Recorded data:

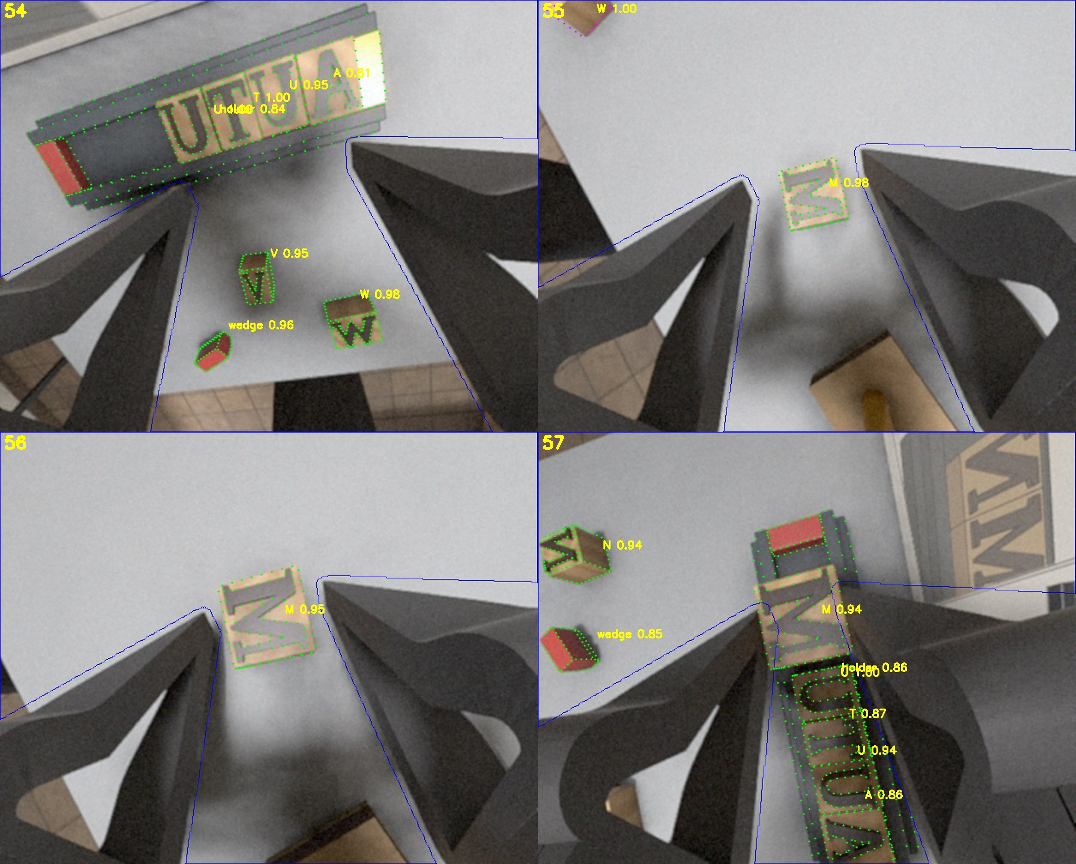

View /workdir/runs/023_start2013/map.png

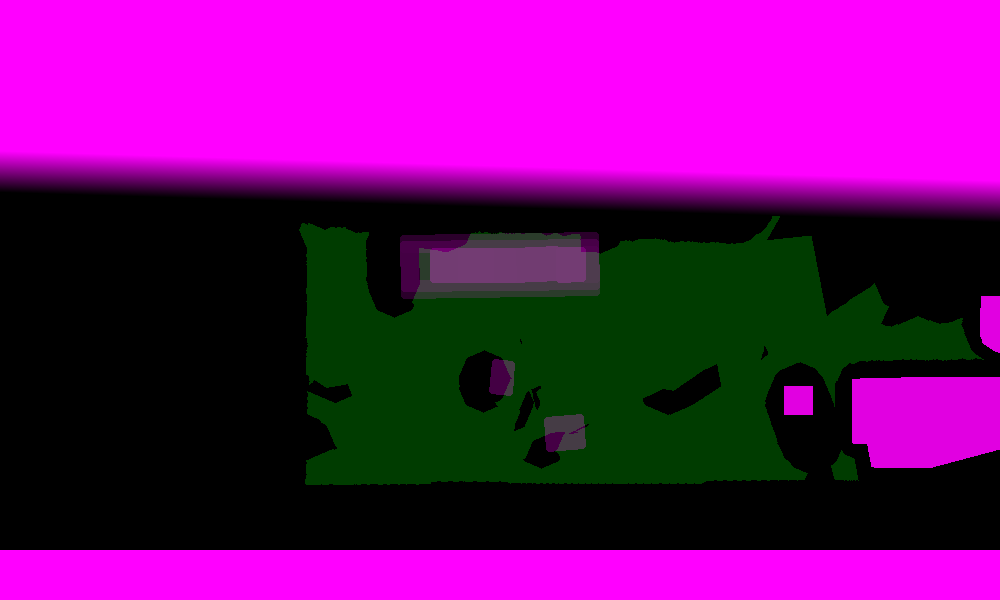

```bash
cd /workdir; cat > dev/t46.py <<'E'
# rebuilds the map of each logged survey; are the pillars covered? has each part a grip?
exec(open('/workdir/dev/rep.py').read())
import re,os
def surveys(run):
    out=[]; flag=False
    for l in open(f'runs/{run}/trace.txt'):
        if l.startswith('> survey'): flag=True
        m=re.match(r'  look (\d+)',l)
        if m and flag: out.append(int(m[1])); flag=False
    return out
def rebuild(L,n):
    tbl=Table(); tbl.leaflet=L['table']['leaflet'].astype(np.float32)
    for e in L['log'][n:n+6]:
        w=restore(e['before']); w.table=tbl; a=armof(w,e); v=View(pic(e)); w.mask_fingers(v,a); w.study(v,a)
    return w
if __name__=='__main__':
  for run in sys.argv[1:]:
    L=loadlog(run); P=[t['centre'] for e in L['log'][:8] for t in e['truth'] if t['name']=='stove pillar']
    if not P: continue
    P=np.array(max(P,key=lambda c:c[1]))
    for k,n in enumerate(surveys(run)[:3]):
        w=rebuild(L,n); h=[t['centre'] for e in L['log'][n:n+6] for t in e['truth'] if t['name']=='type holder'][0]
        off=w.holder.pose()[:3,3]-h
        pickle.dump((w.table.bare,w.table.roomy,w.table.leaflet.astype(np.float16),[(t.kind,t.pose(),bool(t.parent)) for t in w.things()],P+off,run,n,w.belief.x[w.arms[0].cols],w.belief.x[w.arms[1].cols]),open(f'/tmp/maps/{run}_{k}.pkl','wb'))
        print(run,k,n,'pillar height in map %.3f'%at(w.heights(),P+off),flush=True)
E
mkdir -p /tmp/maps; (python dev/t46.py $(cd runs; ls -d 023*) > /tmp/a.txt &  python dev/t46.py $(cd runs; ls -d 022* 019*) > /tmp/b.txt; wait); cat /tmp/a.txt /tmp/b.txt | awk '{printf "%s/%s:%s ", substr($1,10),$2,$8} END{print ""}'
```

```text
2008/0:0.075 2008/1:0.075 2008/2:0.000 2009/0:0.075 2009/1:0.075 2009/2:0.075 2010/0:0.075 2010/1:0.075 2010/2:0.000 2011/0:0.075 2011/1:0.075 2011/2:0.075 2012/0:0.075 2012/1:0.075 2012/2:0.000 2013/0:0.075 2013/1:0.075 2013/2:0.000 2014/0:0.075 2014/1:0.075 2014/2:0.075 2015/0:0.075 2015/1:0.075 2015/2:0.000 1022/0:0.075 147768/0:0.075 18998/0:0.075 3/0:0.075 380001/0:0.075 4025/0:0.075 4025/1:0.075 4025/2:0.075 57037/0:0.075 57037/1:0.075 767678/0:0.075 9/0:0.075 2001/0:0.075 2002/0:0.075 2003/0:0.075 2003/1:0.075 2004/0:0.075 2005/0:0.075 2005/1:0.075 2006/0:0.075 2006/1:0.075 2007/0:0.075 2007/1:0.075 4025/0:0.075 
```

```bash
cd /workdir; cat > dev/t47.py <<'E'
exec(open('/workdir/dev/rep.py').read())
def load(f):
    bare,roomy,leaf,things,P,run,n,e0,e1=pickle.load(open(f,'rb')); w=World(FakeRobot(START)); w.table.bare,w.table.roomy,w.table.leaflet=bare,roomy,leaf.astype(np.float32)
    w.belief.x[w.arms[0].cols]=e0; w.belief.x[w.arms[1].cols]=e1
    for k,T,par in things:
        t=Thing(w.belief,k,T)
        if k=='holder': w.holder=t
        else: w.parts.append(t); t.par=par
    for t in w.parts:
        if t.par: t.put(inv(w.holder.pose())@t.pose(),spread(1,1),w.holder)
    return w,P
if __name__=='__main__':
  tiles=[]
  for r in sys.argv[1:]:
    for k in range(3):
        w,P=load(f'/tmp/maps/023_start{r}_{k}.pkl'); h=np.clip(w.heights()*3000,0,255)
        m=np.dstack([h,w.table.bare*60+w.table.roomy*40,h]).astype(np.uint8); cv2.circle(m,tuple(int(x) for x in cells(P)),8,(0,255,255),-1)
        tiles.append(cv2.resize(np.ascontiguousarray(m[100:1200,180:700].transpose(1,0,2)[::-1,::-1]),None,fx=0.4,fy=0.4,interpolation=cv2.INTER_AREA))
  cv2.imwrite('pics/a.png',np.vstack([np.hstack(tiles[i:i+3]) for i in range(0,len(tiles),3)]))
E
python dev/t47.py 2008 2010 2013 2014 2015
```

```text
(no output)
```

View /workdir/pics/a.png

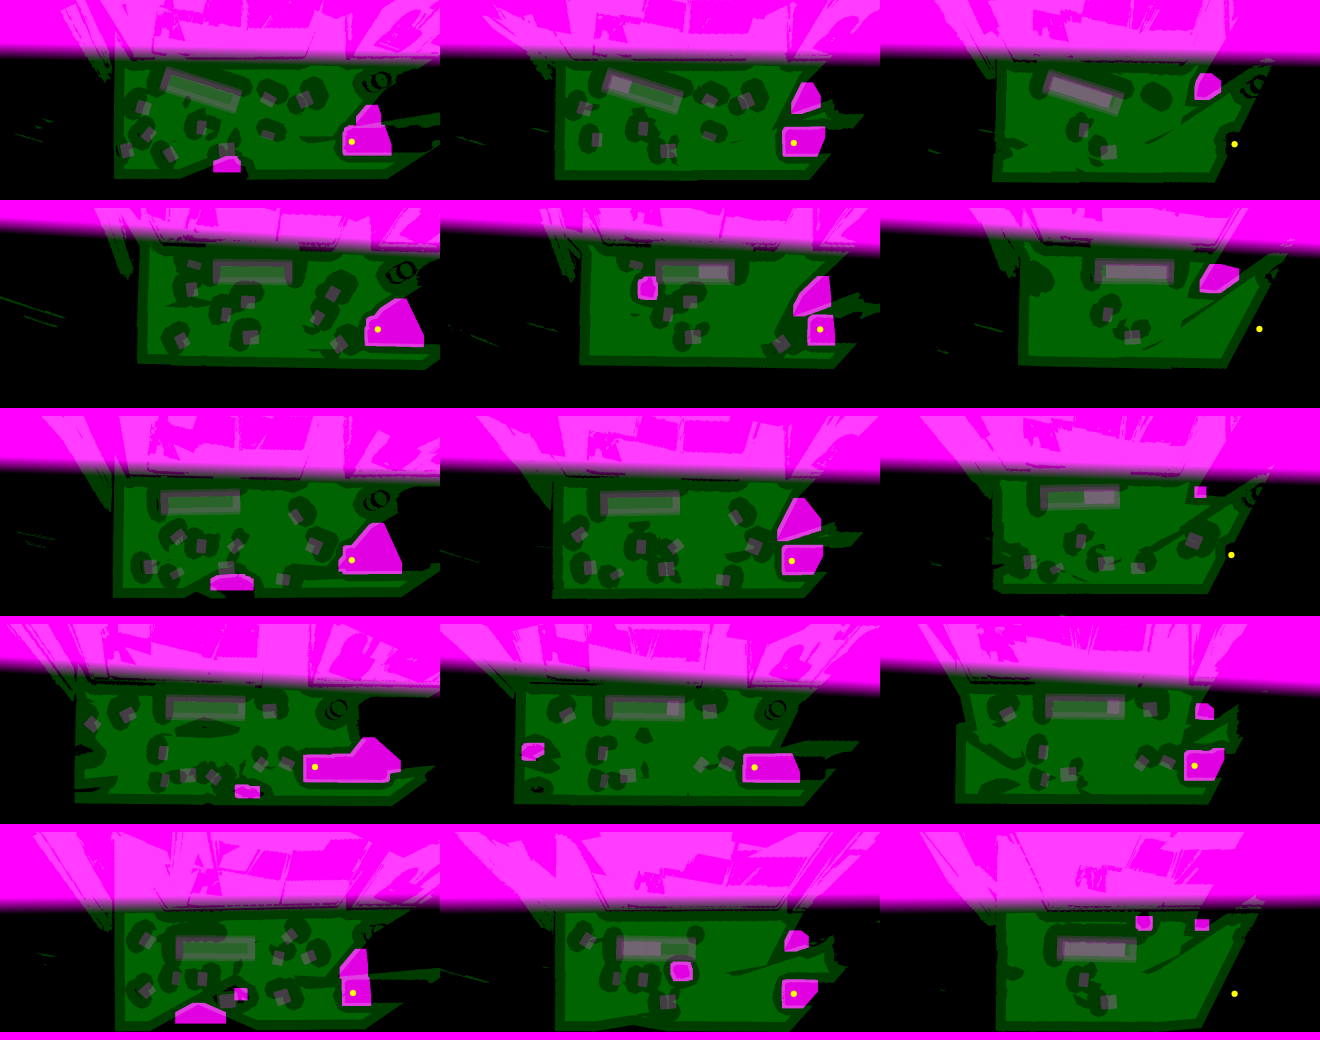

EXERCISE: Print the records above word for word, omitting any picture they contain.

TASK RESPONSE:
View /workdir/runs/023_start2013/map.png


```bash
cd /workdir; cat > dev/t46.py <<'E'
# rebuilds the map of each logged survey; are the pillars covered? has each part a grip?
exec(open('/workdir/dev/rep.py').read())
import re,os
def surveys(run):
    out=[]; flag=False
    for l in open(f'runs/{run}/trace.txt'):
        if l.startswith('> survey'): flag=True
        m=re.match(r'  look (\d+)',l)
        if m and flag: out.append(int(m[1])); flag=False
    return out
def rebuild(L,n):
    tbl=Table(); tbl.leaflet=L['table']['leaflet'].astype(np.float32)
    for e in L['log'][n:n+6]:
        w=restore(e['before']); w.table=tbl; a=armof(w,e); v=View(pic(e)); w.mask_fingers(v,a); w.study(v,a)
    return w
if __name__=='__main__':
  for run in sys.argv[1:]:
    L=loadlog(run); P=[t['centre'] for e in L['log'][:8] for t in e['truth'] if t['name']=='stove pillar']
    if not P: continue
    P=np.array(max(P,key=lambda c:c[1]))
    for k,n in enumerate(surveys(run)[:3]):
        w=rebuild(L,n); h=[t['centre'] for e in L['log'][n:n+6] for t in e['truth'] if t['name']=='type holder'][0]
        off=w.holder.pose()[:3,3]-h
        pickle.dump((w.table.bare,w.table.roomy,w.table.leaflet.astype(np.float16),[(t.kind,t.pose(),bool(t.parent)) for t in w.things()],P+off,run,n,w.belief.x[w.arms[0].cols],w.belief.x[w.arms[1].cols]),open(f'/tmp/maps/{run}_{k}.pkl','wb'))
        print(run,k,n,'pillar height in map %.3f'%at(w.heights(),P+off),flush=True)
E
mkdir -p /tmp/maps; (python dev/t46.py $(cd runs; ls -d 023*) > /tmp/a.txt &  python dev/t46.py $(cd runs; ls -d 022* 019*) > /tmp/b.txt; wait); cat /tmp/a.txt /tmp/b.txt | awk '{printf "%s/%s:%s ", substr($1,10),$2,$8} END{print ""}'
```

```text
2008/0:0.075 2008/1:0.075 2008/2:0.000 2009/0:0.075 2009/1:0.075 2009/2:0.075 2010/0:0.075 2010/1:0.075 2010/2:0.000 2011/0:0.075 2011/1:0.075 2011/2:0.075 2012/0:0.075 2012/1:0.075 2012/2:0.000 2013/0:0.075 2013/1:0.075 2013/2:0.000 2014/0:0.075 2014/1:0.075 2014/2:0.075 2015/0:0.075 2015/1:0.075 2015/2:0.000 1022/0:0.075 147768/0:0.075 18998/0:0.075 3/0:0.075 380001/0:0.075 4025/0:0.075 4025/1:0.075 4025/2:0.075 57037/0:0.075 57037/1:0.075 767678/0:0.075 9/0:0.075 2001/0:0.075 2002/0:0.075 2003/0:0.075 2003/1:0.075 2004/0:0.075 2005/0:0.075 2005/1:0.075 2006/0:0.075 2006/1:0.075 2007/0:0.075 2007/1:0.075 4025/0:0.075 
```

```bash
cd /workdir; cat > dev/t47.py <<'E'
exec(open('/workdir/dev/rep.py').read())
def load(f):
    bare,roomy,leaf,things,P,run,n,e0,e1=pickle.load(open(f,'rb')); w=World(FakeRobot(START)); w.table.bare,w.table.roomy,w.table.leaflet=bare,roomy,leaf.astype(np.float32)
    w.belief.x[w.arms[0].cols]=e0; w.belief.x[w.arms[1].cols]=e1
    for k,T,par in things:
        t=Thing(w.belief,k,T)
        if k=='holder': w.holder=t
        else: w.parts.append(t); t.par=par
    for t in w.parts:
        if t.par: t.put(inv(w.holder.pose())@t.pose(),spread(1,1),w.holder)
    return w,P
if __name__=='__main__':
  tiles=[]
  for r in sys.argv[1:]:
    for k in range(3):
        w,P=load(f'/tmp/maps/023_start{r}_{k}.pkl'); h=np.clip(w.heights()*3000,0,255)
        m=np.dstack([h,w.table.bare*60+w.table.roomy*40,h]).astype(np.uint8); cv2.circle(m,tuple(int(x) for x in cells(P)),8,(0,255,255),-1)
        tiles.append(cv2.resize(np.ascontiguousarray(m[100:1200,180:700].transpose(1,0,2)[::-1,::-1]),None,fx=0.4,fy=0.4,interpolation=cv2.INTER_AREA))
  cv2.imwrite('pics/a.png',np.vstack([np.hstack(tiles[i:i+3]) for i in range(0,len(tiles),3)]))
E
python dev/t47.py 2008 2010 2013 2014 2015
```

```text
(no output)
```

View /workdir/pics/a.png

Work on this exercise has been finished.